Repairs and Maintenance

Repairs that keep your property in its existing condition are immediately deductible. Common examples include:

  • Fixing a broken furnace or water heater
  • Repairing a leaky roof (patching it — replacing it is an improvement)
  • Fixing a broken window, door, or lock
  • Patching drywall or repainting after normal wear and tear
  • Plumbing repairs, unclogging drains
  • HVAC servicing and minor repairs

The line between repairs and improvements is one of the most critical distinctions in rental tax law. See the section below on improvements for guidance on where the boundary lies.

Mortgage Interest

The interest portion of your rental property mortgage payments is fully deductible each year. Your lender will send you a Form 1098 at year-end showing the total interest paid. Only the interest is deductible — the principal portion of your payment reduces your loan balance but is not a tax deduction.

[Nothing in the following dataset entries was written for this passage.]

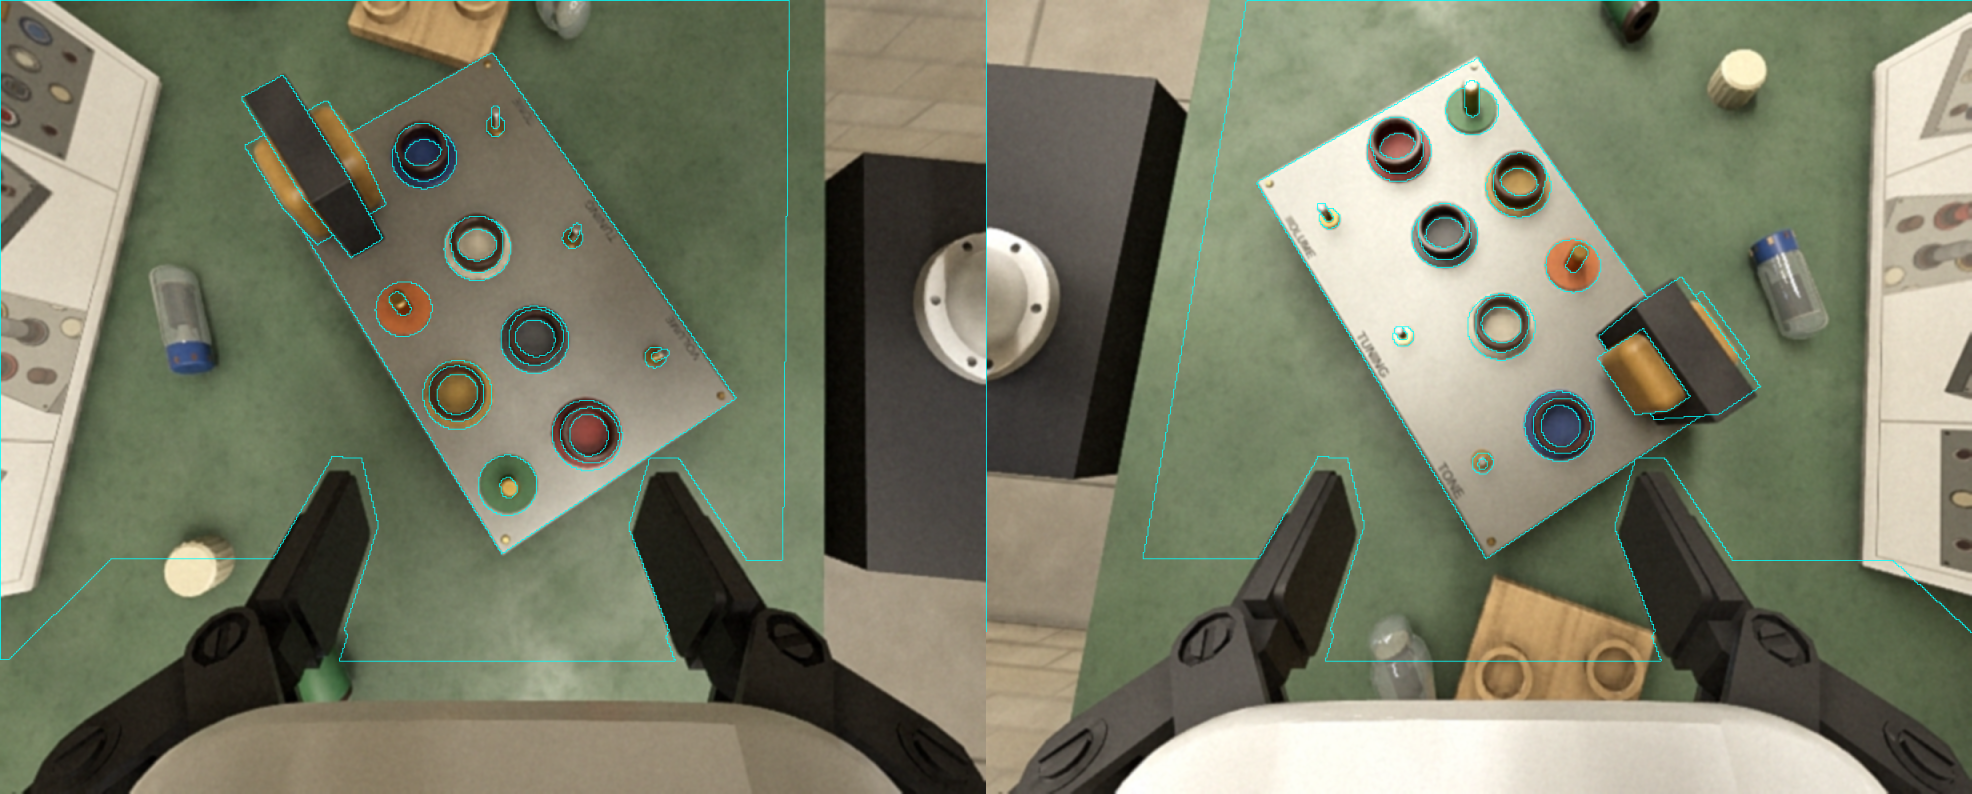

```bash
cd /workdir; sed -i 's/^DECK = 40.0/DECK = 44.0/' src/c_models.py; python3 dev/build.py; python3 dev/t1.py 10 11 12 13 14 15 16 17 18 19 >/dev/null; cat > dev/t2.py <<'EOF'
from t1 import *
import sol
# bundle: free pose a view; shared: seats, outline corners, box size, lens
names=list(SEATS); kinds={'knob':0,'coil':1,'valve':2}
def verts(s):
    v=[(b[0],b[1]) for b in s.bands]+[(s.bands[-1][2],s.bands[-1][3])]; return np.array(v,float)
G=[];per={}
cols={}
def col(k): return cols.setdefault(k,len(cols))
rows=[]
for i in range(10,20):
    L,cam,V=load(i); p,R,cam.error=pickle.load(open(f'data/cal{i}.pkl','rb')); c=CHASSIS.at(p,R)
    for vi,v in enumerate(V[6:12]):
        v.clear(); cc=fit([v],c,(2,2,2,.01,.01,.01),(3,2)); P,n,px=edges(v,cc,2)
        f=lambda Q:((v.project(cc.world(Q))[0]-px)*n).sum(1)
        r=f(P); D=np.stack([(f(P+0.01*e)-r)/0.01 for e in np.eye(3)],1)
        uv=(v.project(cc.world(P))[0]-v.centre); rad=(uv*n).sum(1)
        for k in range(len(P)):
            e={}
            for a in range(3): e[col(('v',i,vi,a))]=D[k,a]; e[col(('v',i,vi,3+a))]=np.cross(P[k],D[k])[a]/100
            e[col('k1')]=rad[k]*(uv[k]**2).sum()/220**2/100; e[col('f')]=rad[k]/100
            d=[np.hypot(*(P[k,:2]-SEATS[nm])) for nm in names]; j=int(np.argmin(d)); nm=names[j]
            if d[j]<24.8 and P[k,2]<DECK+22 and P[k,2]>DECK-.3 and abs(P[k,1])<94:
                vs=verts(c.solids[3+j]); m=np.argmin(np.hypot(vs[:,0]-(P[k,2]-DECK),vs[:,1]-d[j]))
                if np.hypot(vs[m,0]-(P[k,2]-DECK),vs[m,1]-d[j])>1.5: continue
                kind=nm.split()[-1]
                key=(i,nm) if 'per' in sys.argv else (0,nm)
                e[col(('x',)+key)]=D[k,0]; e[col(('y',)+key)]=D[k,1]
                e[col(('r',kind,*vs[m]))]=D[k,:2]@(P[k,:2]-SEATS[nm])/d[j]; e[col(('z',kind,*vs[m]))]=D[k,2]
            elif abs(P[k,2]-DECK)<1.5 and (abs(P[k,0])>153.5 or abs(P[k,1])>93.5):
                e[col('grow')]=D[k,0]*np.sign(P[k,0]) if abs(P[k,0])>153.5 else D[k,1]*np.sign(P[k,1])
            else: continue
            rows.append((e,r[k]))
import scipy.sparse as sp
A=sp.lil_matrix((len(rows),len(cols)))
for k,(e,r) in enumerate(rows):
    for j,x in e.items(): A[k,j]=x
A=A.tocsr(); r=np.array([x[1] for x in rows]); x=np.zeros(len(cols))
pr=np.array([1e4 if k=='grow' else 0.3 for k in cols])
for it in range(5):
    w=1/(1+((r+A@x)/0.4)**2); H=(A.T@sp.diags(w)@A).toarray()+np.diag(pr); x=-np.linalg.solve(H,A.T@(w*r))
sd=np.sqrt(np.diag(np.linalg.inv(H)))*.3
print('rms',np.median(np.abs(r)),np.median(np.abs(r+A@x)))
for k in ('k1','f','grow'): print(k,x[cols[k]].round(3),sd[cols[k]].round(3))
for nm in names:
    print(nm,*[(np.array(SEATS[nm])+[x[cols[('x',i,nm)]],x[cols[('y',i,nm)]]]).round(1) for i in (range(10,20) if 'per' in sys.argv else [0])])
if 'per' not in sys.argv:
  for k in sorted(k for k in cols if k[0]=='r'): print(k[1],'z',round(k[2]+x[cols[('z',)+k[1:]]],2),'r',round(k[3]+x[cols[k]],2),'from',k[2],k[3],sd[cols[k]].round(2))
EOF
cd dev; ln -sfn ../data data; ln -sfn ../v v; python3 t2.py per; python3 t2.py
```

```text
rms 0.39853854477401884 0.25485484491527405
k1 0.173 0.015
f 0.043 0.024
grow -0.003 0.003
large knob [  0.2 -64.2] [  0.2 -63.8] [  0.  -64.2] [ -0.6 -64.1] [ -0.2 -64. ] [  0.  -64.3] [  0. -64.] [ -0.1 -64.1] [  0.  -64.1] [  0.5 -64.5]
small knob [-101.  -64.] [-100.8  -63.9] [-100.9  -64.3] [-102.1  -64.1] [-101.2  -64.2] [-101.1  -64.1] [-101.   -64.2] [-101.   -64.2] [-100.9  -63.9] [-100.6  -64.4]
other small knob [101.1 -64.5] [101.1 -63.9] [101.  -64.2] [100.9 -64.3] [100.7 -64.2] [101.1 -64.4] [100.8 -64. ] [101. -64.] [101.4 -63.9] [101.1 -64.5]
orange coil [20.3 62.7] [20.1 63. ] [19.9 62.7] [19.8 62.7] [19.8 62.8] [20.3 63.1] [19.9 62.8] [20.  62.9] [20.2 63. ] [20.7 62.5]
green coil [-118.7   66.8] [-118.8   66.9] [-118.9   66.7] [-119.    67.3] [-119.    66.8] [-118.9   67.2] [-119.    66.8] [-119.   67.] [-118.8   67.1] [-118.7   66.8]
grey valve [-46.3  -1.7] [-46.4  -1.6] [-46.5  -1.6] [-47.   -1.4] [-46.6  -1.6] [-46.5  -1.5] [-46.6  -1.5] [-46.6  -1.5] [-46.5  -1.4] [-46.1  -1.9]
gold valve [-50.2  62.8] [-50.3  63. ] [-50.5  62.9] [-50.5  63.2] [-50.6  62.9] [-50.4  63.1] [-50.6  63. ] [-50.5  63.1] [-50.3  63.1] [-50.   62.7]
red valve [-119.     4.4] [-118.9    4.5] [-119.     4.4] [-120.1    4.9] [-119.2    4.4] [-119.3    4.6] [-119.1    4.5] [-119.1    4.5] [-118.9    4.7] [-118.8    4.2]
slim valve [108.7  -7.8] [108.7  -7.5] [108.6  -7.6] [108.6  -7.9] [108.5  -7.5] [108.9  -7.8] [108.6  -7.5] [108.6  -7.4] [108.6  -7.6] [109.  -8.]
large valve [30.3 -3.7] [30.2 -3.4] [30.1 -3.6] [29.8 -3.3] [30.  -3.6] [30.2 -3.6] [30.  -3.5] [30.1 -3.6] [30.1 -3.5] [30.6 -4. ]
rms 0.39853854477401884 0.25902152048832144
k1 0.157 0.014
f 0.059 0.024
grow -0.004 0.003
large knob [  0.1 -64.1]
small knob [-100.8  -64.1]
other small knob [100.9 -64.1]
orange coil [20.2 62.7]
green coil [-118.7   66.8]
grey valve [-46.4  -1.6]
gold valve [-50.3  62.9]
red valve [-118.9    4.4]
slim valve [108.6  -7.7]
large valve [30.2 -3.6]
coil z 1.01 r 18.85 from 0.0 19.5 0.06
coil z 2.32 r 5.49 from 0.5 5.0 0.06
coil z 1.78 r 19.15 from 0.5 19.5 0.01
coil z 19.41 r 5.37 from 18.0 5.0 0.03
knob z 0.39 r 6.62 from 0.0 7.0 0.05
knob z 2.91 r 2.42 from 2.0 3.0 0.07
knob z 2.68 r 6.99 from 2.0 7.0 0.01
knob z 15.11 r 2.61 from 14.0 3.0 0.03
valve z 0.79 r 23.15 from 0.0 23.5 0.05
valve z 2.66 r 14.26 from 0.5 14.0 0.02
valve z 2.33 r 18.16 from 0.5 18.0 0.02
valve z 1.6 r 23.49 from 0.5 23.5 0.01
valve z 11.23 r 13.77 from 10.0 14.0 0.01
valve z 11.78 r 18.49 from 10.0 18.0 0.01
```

If you took out a home equity loan or line of credit to fund rental-related expenses, the interest on that debt is also deductible as a rental expense (not on Schedule A as home mortgage interest). You can also deduct interest on business credit cards or loans used exclusively for rental purposes.

Property Taxes

Property taxes paid on a rental property are fully deductible on Schedule E in the year you pay them. Unlike the SALT deduction for your personal residence (capped at $10,000 for most filers), rental property taxes are not subject to this cap — they're a business expense.

Insurance Premiums

The following insurance types are deductible for rental properties:

  • Landlord insurance (fire, theft, liability)
  • Flood insurance
  • Umbrella liability policies (the portion allocable to rental activities)
  • Worker's compensation if you employ staff at the property
  • Mortgage insurance premiums (PMI) paid on a rental mortgage

If you prepay insurance at year-end covering the following year, only the portion applicable to the current tax year is deductible under the cash method — which most individual landlords use.

Property Management Fees

If you hire a property management company, their fees are fully deductible. Management fees typically run 8–12% of collected rent, plus leasing commissions (often one month's rent for finding a new tenant). Every dollar you pay in management fees is a dollar off your taxable rental income.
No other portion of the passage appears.